37-latek jest asystentem "Tarantulli". Do klubu przyszedł tuż przed startem rundy wiosennej. Wobec zawieszenia szkoleniowca na dwa mecze, to właśnie on będzie dyrygował zespołem z wysokości ławki rezerwowych.
- Tabela jest bardzo spłaszczona. Przykładem niech będzie Skra Częstochowa, która po kilku wygranych z rzędu jest blisko miejsca barażowego, a niedawno zajmowała lokatę w strefie spadkowej. Gramy u siebie i chcemy zapunktować. Byłoby przyjemnie rozpocząć serię spotkań, po których będziemy mieli powody do zadowolenia. Chcemy piąć się do góry, a nie oglądać się za siebie - mówi Przemysław Sałański.
Asystent Tarachulskiego przyznaje, że dużym plusem będzie atut własnego boiska. - U siebie czujemy się pewniejsi. Pokłady sił będą większe. Wiadomo, że podróż z Polkowic będzie miała znaczenie. W meczu nie zagra Tomasz Wełna, ale mamy pomysł na granie. Skład jest w głowie - dodaje.
Przed Sałańskim debiut jako ten "pierwszy". - Nie ma żadnych motylków.
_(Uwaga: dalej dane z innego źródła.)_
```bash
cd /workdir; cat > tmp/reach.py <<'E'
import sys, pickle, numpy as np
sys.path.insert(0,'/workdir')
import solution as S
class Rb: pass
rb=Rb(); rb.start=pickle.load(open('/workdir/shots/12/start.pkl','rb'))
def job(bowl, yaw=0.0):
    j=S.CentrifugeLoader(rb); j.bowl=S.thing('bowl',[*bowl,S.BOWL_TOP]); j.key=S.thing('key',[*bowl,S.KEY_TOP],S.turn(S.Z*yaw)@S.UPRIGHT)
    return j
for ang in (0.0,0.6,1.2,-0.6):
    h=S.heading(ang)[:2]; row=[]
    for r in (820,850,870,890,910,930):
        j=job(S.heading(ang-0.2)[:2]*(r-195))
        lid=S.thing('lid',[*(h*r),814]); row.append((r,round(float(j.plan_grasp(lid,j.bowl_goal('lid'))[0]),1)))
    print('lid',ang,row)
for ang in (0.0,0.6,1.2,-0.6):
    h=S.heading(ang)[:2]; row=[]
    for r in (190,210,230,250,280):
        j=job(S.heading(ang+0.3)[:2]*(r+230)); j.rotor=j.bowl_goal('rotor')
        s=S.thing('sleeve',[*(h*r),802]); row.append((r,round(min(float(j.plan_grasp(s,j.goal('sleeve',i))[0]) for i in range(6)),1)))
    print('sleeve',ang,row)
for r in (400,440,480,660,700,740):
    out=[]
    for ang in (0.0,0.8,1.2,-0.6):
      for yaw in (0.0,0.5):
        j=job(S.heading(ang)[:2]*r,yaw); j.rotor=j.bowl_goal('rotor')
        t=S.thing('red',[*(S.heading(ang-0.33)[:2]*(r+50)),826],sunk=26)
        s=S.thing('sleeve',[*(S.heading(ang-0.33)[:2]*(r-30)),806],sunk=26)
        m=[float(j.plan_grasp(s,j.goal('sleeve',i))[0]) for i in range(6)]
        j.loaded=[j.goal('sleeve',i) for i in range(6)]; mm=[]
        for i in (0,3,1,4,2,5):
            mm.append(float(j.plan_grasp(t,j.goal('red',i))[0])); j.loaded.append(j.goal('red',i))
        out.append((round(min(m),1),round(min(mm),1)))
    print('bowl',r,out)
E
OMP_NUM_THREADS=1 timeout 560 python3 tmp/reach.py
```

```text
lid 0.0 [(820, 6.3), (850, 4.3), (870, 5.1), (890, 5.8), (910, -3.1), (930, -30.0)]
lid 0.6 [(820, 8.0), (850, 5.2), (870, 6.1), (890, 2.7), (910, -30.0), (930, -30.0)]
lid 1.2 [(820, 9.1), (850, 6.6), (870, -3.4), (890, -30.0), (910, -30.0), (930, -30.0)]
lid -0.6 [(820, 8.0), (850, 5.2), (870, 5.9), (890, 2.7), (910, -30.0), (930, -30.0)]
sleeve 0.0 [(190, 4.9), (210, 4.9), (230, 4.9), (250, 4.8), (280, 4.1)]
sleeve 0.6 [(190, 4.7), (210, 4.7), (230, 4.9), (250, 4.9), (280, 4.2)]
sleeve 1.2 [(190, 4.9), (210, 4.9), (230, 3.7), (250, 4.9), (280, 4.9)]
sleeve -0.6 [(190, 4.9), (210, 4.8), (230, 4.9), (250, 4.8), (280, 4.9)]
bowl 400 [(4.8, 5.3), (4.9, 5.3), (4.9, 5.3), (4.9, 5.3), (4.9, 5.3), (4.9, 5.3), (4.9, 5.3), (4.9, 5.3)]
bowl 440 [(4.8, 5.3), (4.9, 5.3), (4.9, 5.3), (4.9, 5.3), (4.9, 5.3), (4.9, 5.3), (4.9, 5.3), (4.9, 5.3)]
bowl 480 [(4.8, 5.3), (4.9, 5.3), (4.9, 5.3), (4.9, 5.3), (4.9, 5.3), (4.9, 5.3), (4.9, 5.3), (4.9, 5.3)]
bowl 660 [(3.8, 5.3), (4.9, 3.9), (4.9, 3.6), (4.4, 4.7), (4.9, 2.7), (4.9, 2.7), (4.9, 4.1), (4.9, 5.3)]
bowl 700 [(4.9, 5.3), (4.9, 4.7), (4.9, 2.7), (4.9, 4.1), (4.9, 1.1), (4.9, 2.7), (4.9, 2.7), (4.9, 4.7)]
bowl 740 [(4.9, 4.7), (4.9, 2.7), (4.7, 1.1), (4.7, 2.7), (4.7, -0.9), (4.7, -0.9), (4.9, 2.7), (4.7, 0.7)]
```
W przeszłości były, gdy debiutowałem jako trener w seniorach czy poznawałem swoją żonę Ewę. Wiadomo, że przygotowania do meczu spadają na barki całego sztabu, a że nie będzie w czasie meczu na ławce pierwszego trenera to już niewiele zmienia. Poradzimy sobie. Gramy bez publiczności, więc i tak wszystkie wskazówki czy moje czy Bartka będą dobrze słyszalne. Będziemy mieli swobodę komunikacji - kończy.
Początek spotkania o godz. 17:00. Mecz będzie można śledzić na YouTubie na stronie Pogoni Siedlce.